The management of counterparty risk through central clearing has a strong precedent in the Lehman Brothers' default of 2008. A central counterparty (CCP) - in that case LCH - was able to support clearing members by trading out of the bankrupt broker's positions, preventing counterparties from taking a hit from the default.
The successful intervention during that event, and its mitigation of systemic risk, triggered the support from G20 countries to mandate the use of CCPs to manage counterparty risk for the majority of derivatives trades. It also led to support for the use of collateral to be held against positions, whether cleared or uncleared. By holding cash and securities as collateral to show they can cover the initial cost of a contract via initial margin (IM) and separately exchanging margin to cover the daily changes in the contract price through variation margin (VM), counterparties have a buffer against a counterparty default.
However to facilitate this collection and management of collateral they also need to track and move securities or cash, more than they have ever needed to before. That creates its own challenges.
"Regulation has moved counterparty credit risk into league with operational risk, for sure," says Rob Scott, Head of Custody, Collateral & Clearing, at Commerzbank. "Now there is a lot more accountability on the front end, with balance sheet management, the need for limits and other controls that are in place. It's seen as a commercial advantage if you can pull together your collateral management, organise it, and centralise it. Having collateral managed properly, valued correctly, and mobilised across your worldwide operations is key."
That commercial advantage is a big 'IF' and where many capital markets businesses need to focus their efforts.
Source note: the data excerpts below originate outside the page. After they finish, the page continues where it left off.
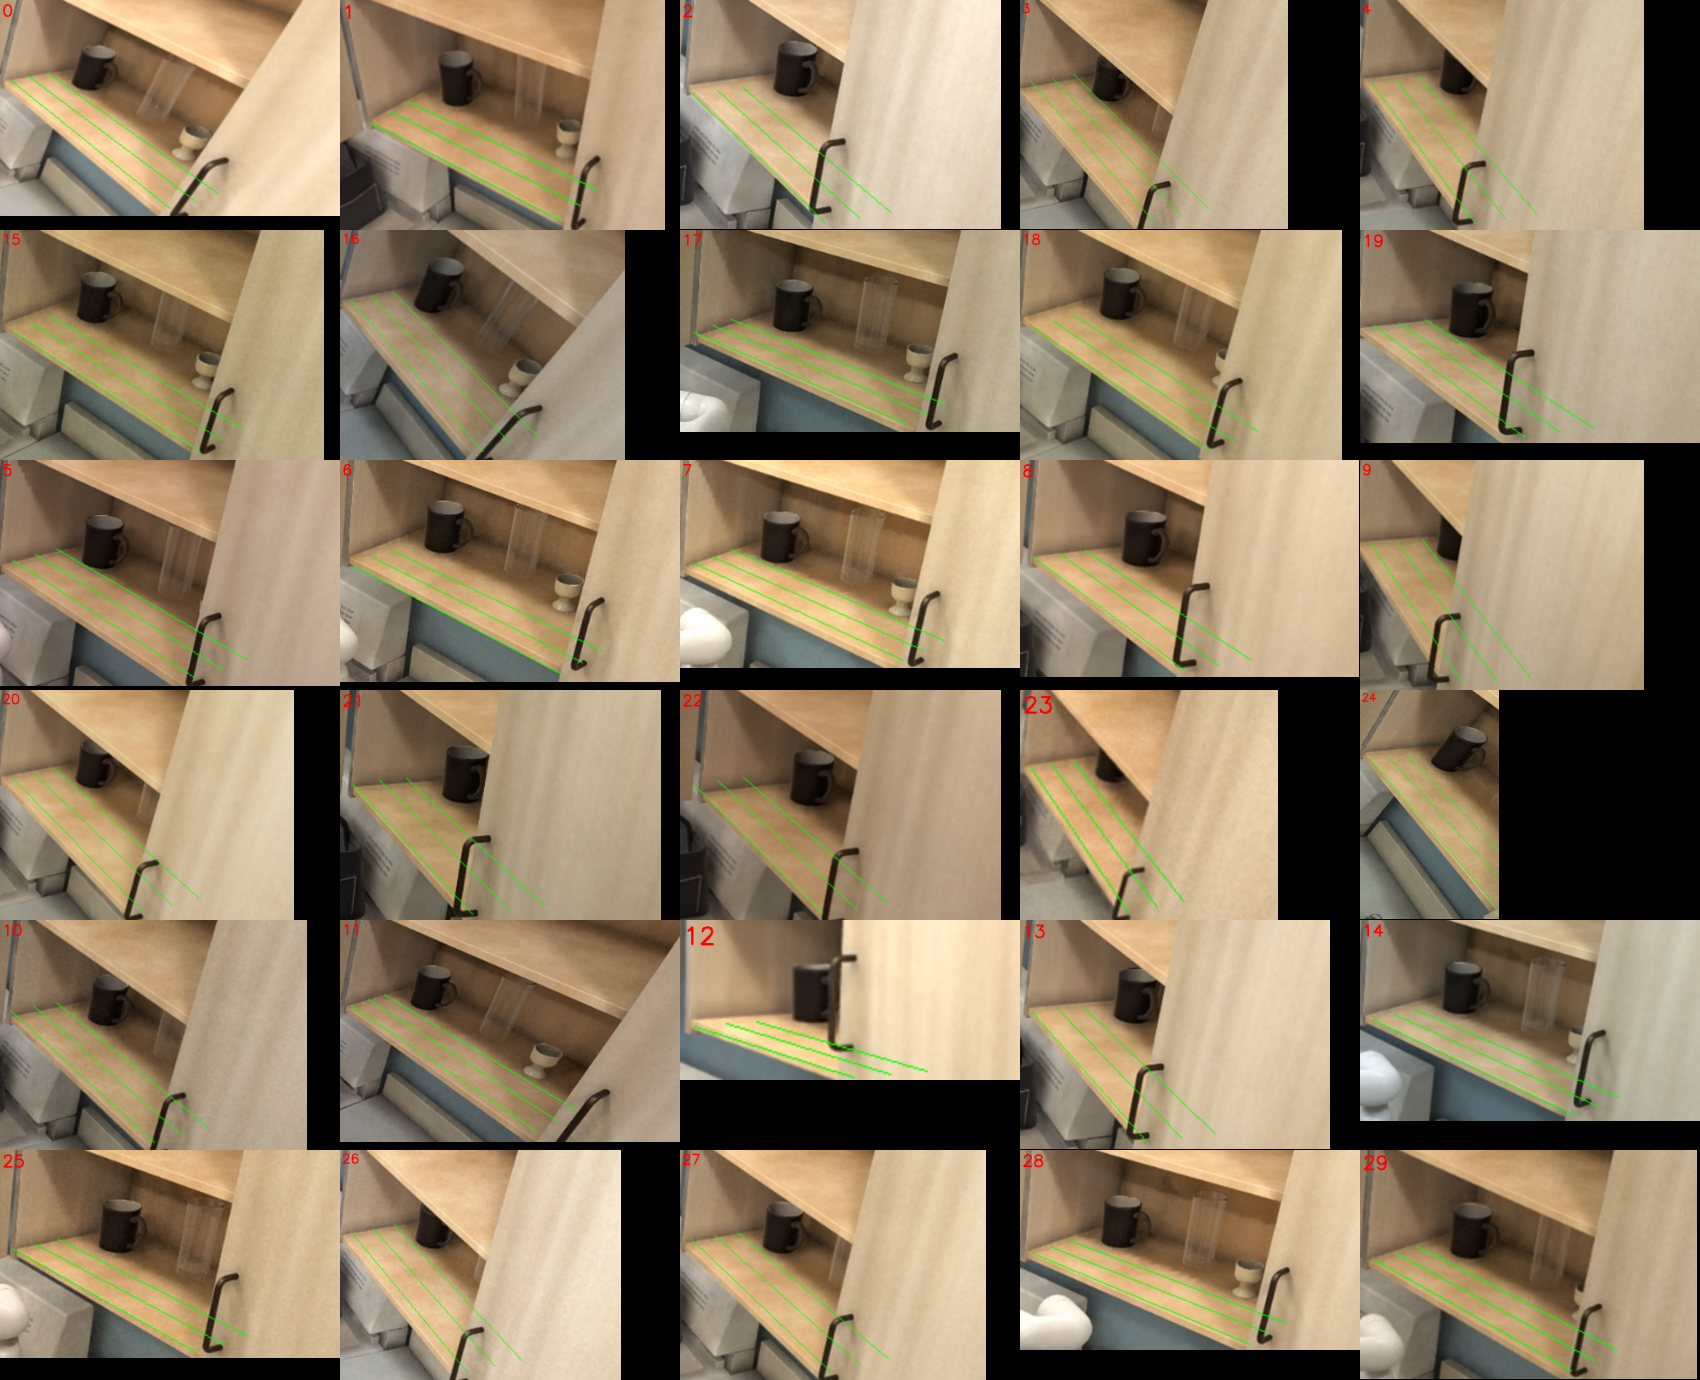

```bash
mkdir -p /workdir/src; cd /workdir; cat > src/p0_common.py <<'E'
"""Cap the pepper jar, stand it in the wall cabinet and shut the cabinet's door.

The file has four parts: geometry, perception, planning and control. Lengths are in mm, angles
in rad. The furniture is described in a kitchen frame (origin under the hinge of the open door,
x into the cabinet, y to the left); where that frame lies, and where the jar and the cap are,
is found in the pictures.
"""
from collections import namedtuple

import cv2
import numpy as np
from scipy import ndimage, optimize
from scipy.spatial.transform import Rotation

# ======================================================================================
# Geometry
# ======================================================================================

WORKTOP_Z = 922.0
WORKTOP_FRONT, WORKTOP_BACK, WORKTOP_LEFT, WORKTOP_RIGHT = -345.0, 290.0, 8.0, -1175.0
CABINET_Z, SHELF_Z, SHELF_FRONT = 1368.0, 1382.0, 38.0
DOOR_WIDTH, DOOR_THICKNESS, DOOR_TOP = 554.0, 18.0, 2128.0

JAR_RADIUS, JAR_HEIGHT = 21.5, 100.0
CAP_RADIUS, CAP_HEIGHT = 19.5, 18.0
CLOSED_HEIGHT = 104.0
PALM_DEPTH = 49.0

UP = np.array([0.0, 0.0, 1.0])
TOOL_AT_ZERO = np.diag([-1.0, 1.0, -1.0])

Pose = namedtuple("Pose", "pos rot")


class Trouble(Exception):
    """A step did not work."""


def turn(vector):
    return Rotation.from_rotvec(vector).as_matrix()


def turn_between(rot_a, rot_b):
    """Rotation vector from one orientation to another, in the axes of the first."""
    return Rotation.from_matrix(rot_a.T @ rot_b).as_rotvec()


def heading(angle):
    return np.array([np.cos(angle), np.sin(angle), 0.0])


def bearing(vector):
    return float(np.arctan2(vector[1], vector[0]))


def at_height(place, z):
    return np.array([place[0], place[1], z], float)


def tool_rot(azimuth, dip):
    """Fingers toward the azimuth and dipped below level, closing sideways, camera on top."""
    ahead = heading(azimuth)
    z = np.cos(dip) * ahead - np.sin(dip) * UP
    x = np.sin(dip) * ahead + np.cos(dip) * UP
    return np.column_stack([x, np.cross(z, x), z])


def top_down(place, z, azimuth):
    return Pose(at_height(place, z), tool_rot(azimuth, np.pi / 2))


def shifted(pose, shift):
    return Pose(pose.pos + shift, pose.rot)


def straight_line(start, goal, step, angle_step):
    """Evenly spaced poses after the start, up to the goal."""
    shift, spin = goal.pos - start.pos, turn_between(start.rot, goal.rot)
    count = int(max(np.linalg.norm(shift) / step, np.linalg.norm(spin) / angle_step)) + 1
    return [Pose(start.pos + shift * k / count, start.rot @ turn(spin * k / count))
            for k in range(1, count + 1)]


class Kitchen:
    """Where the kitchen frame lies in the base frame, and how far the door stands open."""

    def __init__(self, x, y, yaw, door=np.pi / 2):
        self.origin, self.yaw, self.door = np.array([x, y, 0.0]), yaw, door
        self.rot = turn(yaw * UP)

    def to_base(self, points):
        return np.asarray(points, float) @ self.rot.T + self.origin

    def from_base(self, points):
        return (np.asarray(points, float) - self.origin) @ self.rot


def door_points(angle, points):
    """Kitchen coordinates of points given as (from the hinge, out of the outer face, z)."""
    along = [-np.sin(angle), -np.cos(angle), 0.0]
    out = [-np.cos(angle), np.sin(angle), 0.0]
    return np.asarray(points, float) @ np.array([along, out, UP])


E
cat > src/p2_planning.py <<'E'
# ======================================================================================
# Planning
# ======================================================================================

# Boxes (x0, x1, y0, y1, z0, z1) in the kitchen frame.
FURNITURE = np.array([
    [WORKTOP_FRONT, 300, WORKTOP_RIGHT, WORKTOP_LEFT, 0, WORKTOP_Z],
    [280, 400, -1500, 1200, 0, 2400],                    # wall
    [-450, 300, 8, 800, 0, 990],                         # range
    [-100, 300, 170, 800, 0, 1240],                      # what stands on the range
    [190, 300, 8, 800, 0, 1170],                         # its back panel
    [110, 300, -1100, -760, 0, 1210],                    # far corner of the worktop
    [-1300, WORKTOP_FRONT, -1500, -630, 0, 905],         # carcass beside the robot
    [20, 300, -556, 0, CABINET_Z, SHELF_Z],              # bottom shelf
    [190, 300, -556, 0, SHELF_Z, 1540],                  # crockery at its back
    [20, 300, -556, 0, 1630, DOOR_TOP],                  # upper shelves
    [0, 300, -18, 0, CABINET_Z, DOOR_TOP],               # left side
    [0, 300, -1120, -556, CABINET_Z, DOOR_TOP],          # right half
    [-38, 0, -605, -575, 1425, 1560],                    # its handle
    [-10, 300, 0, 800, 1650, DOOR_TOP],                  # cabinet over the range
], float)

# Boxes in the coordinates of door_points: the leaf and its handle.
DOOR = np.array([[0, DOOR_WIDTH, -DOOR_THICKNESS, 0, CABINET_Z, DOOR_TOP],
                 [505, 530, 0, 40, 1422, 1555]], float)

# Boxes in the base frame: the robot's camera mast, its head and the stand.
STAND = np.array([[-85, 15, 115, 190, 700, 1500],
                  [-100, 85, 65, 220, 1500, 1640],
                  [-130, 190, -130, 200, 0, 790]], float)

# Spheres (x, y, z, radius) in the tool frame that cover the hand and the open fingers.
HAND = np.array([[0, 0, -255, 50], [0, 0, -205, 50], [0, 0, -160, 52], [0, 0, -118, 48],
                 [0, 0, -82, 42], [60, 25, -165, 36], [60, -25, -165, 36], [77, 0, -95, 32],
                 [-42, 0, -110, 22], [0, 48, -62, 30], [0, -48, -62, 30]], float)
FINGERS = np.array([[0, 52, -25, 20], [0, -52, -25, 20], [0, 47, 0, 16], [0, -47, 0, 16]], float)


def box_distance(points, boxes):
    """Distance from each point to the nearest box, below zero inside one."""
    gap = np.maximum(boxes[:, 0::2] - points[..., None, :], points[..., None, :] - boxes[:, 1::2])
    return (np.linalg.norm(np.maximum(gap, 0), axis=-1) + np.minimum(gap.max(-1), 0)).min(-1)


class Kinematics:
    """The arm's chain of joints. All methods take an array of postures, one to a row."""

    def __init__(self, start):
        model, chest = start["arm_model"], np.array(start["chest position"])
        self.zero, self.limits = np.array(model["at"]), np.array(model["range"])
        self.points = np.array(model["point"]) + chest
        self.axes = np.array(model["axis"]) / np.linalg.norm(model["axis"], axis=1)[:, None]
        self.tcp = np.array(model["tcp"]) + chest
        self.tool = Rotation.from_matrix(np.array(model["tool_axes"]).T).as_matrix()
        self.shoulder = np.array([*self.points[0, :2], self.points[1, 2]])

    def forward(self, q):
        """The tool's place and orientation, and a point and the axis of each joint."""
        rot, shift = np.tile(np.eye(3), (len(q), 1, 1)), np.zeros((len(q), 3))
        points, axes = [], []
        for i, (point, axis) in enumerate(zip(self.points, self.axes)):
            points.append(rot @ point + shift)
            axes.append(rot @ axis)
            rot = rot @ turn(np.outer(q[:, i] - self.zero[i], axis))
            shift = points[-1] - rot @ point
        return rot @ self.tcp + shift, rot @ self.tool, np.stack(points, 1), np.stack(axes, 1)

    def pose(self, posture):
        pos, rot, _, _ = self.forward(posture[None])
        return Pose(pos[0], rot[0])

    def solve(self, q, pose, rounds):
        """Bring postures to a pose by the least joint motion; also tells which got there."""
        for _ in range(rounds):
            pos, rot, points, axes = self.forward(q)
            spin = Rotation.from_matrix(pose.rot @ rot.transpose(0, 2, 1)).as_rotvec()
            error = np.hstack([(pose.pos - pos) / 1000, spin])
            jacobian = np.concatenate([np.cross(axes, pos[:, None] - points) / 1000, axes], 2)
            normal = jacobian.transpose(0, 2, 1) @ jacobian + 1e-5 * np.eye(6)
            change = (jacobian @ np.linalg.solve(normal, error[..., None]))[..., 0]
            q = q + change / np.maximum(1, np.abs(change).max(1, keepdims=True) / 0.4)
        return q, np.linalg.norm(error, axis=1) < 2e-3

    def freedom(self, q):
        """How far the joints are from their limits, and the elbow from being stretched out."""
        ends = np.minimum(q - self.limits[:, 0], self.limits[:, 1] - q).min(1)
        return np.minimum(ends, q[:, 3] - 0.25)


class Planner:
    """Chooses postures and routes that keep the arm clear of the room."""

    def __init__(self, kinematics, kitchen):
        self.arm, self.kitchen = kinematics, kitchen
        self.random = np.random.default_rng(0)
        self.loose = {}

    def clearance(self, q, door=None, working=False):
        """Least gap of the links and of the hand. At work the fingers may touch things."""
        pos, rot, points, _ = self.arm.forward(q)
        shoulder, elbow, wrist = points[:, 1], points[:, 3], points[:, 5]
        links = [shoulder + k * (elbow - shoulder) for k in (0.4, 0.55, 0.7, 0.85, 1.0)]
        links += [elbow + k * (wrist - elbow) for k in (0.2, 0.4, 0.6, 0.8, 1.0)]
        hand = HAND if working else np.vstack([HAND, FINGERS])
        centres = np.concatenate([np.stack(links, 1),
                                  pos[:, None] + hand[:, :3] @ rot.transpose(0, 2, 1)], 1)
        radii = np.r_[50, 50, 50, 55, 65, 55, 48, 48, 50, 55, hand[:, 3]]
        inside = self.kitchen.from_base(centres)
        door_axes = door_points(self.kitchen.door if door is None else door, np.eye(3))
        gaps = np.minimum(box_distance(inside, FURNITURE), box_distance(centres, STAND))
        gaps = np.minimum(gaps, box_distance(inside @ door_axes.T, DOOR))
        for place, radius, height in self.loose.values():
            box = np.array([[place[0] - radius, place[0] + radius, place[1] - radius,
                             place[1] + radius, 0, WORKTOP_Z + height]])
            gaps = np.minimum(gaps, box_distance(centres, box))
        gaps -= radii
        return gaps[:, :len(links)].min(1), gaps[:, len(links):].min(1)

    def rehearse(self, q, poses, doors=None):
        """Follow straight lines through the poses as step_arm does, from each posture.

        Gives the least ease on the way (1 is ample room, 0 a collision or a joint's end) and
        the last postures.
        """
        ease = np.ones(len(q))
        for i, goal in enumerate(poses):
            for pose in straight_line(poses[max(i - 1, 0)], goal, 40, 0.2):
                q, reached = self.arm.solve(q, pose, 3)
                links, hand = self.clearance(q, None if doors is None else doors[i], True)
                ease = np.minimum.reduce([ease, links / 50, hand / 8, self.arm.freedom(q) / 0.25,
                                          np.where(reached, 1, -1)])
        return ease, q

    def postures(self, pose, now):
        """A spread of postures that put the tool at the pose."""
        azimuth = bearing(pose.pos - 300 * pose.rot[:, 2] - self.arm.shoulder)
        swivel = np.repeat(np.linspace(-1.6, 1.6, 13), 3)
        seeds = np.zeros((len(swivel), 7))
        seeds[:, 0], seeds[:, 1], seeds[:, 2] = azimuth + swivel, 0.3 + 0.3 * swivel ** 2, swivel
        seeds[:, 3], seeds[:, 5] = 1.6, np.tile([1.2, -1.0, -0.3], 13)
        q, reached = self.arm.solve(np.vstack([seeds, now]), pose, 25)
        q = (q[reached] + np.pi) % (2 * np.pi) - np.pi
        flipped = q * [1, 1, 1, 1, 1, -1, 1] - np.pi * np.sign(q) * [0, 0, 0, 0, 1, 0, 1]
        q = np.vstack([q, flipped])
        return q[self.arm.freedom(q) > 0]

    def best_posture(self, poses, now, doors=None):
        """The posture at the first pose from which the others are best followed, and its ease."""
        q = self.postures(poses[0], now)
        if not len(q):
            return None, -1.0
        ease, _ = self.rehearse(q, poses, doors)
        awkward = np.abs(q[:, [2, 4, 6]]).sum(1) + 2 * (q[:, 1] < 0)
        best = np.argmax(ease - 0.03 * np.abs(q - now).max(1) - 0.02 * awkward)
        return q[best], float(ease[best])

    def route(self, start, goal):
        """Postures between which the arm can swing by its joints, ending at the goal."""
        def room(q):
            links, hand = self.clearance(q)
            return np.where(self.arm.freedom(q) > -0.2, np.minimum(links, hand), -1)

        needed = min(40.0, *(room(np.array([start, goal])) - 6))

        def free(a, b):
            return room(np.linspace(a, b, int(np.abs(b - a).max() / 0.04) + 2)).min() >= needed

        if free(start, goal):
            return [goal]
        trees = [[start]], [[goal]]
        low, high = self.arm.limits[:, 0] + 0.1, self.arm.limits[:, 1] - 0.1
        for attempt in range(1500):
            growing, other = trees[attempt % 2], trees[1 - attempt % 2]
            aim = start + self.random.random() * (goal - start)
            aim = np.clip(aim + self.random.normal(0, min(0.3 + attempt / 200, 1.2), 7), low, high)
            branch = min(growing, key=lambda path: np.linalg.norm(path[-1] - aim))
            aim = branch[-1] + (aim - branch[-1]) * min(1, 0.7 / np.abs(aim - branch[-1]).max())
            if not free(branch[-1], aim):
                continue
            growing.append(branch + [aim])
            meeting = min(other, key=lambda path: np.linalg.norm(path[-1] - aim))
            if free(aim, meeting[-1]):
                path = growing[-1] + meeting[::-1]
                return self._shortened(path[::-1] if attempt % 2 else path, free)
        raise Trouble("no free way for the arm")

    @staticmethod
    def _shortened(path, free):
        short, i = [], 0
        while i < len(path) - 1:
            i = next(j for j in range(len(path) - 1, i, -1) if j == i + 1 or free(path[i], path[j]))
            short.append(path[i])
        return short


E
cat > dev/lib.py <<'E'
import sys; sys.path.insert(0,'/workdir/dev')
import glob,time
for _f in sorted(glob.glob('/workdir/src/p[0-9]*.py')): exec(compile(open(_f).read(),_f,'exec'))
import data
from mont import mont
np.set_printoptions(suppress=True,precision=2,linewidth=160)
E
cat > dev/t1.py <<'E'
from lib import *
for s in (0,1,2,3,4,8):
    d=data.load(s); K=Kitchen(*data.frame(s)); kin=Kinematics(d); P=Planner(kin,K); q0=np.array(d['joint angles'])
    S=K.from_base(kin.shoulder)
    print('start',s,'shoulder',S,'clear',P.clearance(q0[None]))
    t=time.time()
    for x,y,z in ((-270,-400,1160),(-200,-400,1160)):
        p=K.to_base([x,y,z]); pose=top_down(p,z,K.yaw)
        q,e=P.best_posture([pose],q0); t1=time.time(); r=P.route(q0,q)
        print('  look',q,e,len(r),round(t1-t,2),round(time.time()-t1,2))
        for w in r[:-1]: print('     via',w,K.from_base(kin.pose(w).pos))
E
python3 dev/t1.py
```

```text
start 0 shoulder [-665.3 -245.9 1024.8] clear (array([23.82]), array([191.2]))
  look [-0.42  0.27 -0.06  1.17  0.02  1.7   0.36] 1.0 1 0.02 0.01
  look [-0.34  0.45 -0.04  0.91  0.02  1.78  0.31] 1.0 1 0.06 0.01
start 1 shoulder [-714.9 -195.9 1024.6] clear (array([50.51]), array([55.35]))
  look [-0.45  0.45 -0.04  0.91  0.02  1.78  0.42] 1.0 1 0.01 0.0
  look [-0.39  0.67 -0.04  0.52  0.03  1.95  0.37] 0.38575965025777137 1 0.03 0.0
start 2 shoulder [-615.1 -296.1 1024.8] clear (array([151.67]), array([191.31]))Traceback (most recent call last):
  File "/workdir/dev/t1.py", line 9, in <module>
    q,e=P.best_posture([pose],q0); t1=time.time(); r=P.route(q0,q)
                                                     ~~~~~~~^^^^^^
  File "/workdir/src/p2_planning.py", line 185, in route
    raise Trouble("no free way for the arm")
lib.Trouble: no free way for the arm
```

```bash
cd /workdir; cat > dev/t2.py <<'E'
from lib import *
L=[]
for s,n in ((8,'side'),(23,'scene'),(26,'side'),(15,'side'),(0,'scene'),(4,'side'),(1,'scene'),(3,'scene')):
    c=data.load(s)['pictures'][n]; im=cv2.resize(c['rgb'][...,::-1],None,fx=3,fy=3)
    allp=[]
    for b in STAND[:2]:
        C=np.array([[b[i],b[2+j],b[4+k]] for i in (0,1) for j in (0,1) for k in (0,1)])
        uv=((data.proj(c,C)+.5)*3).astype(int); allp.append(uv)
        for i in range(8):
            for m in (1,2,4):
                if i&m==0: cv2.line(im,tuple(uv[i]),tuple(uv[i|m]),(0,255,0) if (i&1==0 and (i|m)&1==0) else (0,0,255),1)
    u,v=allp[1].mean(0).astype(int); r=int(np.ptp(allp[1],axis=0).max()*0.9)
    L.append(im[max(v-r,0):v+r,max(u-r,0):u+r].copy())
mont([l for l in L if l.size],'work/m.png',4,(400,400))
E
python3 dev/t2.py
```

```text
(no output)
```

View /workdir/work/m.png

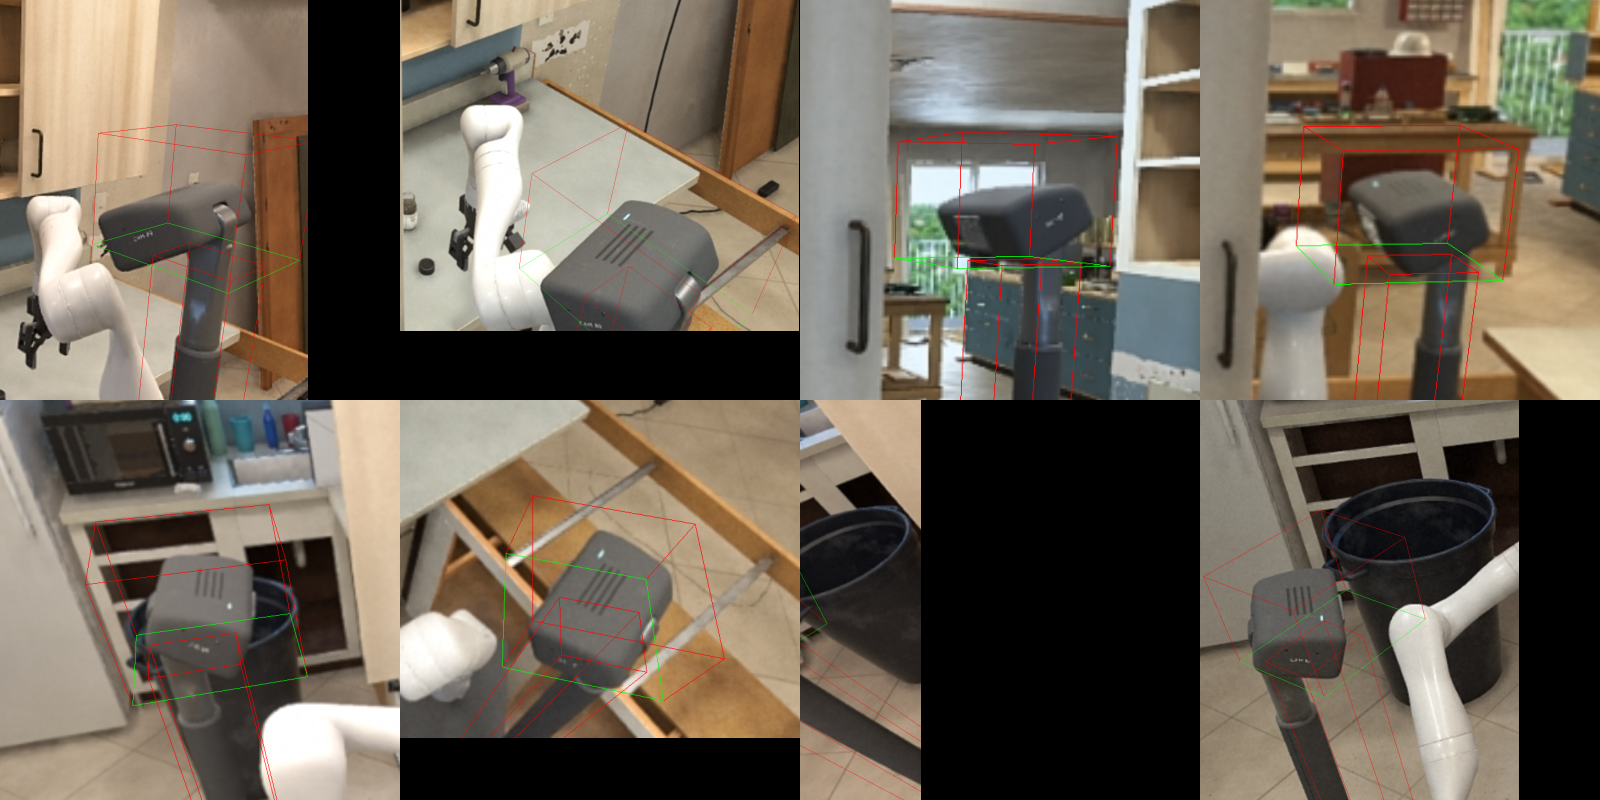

The question for most firms, across both buy and sell side, is how to ensure they are moving to this new way of operating, without creating more complex processes that increase other risks, whether operational risks, or potentially liquidity risks.
John Stewart, Co-Head of Operational Risk and Regulatory Compliance Solutions, IHS Markit says, "In my personal opinion, I believe we can say we have ticked the credit risk box, and we may have allayed the regulators' primary concern, but we need to ask if we have stored up challenges that could be the next black swan event for the industry?"
To mitigate these risks, banks and asset managers need to build highly efficient systems and processes that give them a clear picture of exposure to derivatives contracts, and the capacity to match their margin obligations with securities and cash inventory, in order to optimise the allocation of collateral, or transformation of assets where necessary. Most recently, a new technology has been brought to market participants to automate and digitize the legal process of putting in place legal documentation to collect and segregate Initial Margin, called Margin XchangeTM available on IHS Markit's Counterparty Manager.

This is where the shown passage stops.